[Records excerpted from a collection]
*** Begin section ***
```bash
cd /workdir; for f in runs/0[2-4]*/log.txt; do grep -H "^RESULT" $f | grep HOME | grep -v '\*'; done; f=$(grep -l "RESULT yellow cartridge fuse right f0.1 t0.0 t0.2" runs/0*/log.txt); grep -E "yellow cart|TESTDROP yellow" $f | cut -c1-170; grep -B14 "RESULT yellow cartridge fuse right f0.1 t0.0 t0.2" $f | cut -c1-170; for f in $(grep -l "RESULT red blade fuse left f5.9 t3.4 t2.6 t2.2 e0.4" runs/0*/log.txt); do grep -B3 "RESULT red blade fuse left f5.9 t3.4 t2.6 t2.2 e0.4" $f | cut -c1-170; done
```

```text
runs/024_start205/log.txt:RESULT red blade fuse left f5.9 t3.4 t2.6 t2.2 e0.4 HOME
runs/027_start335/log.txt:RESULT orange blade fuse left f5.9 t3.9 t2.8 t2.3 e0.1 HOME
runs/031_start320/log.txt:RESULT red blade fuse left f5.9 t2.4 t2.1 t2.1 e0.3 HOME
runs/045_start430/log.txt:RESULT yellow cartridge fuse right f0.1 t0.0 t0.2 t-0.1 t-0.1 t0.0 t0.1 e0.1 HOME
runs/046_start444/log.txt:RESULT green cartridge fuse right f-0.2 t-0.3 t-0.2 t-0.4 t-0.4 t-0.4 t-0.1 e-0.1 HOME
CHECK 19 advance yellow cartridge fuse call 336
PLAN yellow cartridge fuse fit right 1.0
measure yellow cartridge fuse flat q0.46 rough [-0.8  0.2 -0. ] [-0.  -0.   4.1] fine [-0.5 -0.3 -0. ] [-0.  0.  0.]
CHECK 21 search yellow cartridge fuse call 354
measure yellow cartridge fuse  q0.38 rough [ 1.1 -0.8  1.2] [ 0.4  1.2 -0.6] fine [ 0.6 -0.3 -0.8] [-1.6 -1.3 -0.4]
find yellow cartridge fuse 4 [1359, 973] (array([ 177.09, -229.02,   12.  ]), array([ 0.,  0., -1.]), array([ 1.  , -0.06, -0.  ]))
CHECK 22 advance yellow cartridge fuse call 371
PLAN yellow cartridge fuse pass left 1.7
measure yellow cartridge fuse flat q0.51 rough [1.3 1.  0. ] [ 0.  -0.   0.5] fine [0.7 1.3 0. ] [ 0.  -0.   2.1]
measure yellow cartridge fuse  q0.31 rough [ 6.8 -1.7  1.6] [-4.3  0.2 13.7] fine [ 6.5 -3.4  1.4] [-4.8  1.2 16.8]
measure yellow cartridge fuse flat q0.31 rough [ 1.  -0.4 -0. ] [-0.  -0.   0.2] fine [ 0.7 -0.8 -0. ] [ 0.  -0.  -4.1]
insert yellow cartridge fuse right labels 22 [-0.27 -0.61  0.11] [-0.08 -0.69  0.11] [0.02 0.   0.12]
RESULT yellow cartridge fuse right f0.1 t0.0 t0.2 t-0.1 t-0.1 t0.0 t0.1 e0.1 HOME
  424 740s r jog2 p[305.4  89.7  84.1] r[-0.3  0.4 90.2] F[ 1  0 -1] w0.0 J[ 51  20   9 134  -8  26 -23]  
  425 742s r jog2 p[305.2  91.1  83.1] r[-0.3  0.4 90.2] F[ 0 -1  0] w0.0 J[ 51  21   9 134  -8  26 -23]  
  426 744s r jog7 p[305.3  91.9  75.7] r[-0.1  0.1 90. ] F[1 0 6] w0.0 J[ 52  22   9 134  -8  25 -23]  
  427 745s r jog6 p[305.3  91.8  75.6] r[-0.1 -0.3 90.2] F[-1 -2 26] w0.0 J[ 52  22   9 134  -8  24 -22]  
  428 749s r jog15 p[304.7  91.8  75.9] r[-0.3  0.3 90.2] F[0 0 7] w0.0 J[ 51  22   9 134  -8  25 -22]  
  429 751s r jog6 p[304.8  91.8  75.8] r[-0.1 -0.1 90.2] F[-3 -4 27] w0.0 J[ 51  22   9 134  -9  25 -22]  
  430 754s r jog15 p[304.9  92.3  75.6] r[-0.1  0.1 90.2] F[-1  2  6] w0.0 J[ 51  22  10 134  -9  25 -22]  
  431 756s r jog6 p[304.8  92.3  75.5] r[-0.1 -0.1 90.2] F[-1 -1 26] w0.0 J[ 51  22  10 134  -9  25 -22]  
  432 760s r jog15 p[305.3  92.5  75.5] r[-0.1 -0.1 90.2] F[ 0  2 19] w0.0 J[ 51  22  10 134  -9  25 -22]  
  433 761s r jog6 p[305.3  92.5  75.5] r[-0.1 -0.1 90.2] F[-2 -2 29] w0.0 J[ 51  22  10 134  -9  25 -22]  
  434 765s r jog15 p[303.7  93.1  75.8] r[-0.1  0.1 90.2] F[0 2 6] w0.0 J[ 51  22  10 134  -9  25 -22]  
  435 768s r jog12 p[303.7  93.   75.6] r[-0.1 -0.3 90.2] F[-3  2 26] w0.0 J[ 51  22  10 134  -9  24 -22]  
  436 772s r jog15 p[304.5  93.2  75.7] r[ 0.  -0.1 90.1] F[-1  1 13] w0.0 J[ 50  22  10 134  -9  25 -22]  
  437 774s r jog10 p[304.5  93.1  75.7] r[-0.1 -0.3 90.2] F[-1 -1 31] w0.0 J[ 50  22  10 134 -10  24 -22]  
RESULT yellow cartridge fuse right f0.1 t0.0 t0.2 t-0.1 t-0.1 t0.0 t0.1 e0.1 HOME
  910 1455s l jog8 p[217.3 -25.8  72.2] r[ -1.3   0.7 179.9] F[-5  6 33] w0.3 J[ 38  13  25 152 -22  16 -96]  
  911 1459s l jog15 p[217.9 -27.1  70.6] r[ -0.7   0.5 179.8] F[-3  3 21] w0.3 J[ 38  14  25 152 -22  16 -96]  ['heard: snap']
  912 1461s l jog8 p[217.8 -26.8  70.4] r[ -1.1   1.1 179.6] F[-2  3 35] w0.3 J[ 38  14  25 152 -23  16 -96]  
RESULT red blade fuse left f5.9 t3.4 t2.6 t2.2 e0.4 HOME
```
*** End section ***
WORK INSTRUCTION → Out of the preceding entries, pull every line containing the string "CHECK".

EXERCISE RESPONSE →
CHECK 19 advance yellow cartridge fuse call 336
CHECK 21 search yellow cartridge fuse call 354
CHECK 22 advance yellow cartridge fuse call 371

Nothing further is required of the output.